Champions of the gig economy
John Butler is one of Australia’s most successful independent artists. He co-founded his own record label and his blues roots group, the John Butler Trio, has released numerous award-winning albums and earned millions of fans worldwide.
When US-born Butler sees his accountant, he doesn’t take a plush lift to the upper floors of a modern city high-rise. He makes his way to a northern Perth beachside suburb and finds the work entrance of Kylie Thompson’s home – the headquarters of Sorrento Strategic Accounting.
Butler was one of Thompson's first clients; he has been with her since he was busking in Fremantle. Twenty years on, Thompson is a financial specialist in the creative arts industry; about half of her clients are prominent or emerging musicians, actors, designers, dancers and artists. Almost all of them live in Perth, and many are independent contractors or part-time workers engaged in the shared or "gig" economy.
Using information drawn from the Household Income and Labour Dynamics in Australia survey, Bankwest Curtin Economics Centre researchers estimate 11.6 per cent of the Australian workforce are independent contractors. This is equivalent to about 1.27 million workers.
Researchers say many of these independent contractors work in the artistic space. About 27 per cent of online freelance services are in the creative and multimedia fields, reflecting the demand for video, social media, design and animation. What they can’t easily quantify, however, are how many musicians, artists and actors – or those who drive share cars in the evening – struggle to find constant and stable work, and often live hand-to-mouth.
This is where Thompson – as a trusted CPA, financial planner and self-managed super fund specialist – feels she can play a role.
“Everyone's good at something,” she says. “If you're good at numbers, take that headache away from people so they can go out and make music and write songs. It's not been hard work for me to develop this niche market because I'm passionate about it and I can see I make a difference.”
Accountants need to ensure self-employed clients are aware of their tax and legal obligations as contractors, and understand what component of their income is taxable. Often the companies employing them aren't fully aware of these requirements either.
Accountants have to design easy ways for clients to track their income and expenses at tax time.
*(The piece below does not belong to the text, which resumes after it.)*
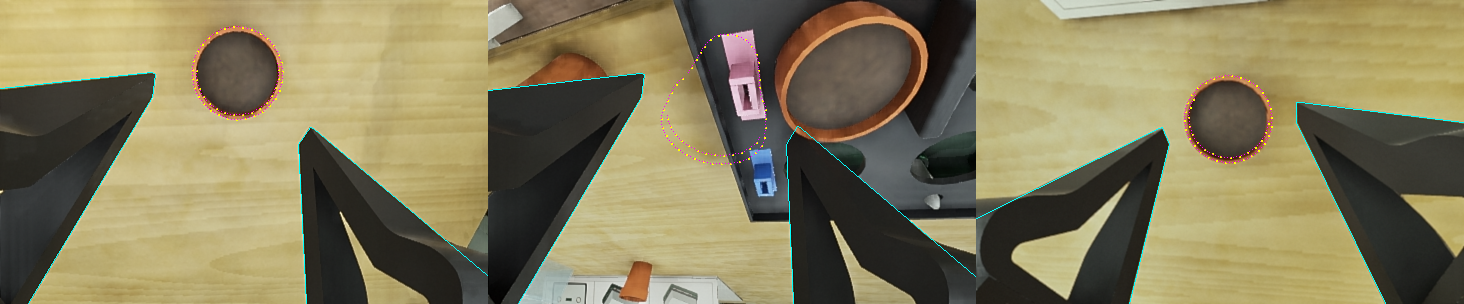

Thompson has created a spreadsheet for her clients to fill in ahead of any meeting with her to make this process as simple as possible.
Perhaps most importantly, accountants need to educate themselves in the financial rules and regulations governing their clients' industries and try to better understand the challenges they face. Over the past five years, Thompson has deepened ties with the local creative arts scene, sponsoring music awards and local community radio station RTRFM. For the past four years, she has presented free tax workshops for WA Music and music rights organisation APRA AMCOS.
Not only has this helped her stay close to industry players and further earn their respect, she has doubled her client base. After 40 people attended one of her tax seminars in June, 35 became Sorrento Strategic Accounting clients.
Thompson admits that the sudden growth has its challenges. Her priority is always to maintain a personal touch, something she knows is essential for local clients. "If people want to see Kylie, I want them to come and see Kylie," she says. "That's how I've sold my practice: what you see is what you get."
Another way Thompson keeps up standards and her professional knowledge is through her involvement in a CPA Australia discussion group called Accountants in Suburbia (AIS).
Every month for the past 35 years, CPAs working in and around Perth have met in the offices of a city legal firm. Entry to the meetings on Adelaide Terrace is strictly invitation only. It currently has 22 members, and at least 15 engage every month.
Thompson, an AIS member for 15 years, is the chair. She says AIS began as a way for accountants to support or fill-in for each other when they went on leave. Now she appreciates the chance to catch up with like-minded professionals to discuss issues, listen to guest speakers, share knowledge and recommend potential clients to each other.
“It's just brilliant when you're working on your own, because you've got to keep up to date,” Thompson says. “The networking side of being a CPA in that group is just priceless. It was the kind of extra support I needed after starting my business.”
Does she have any advice for accountants wanting to work with clients in niche industries?
“I just think you've got to find the area you're interested in,” she says. “When you've got happy clients walking out going, ‘That's such a load off my mind’, that's fantastic. You know you're helping them do what they do better. It's pretty easy.”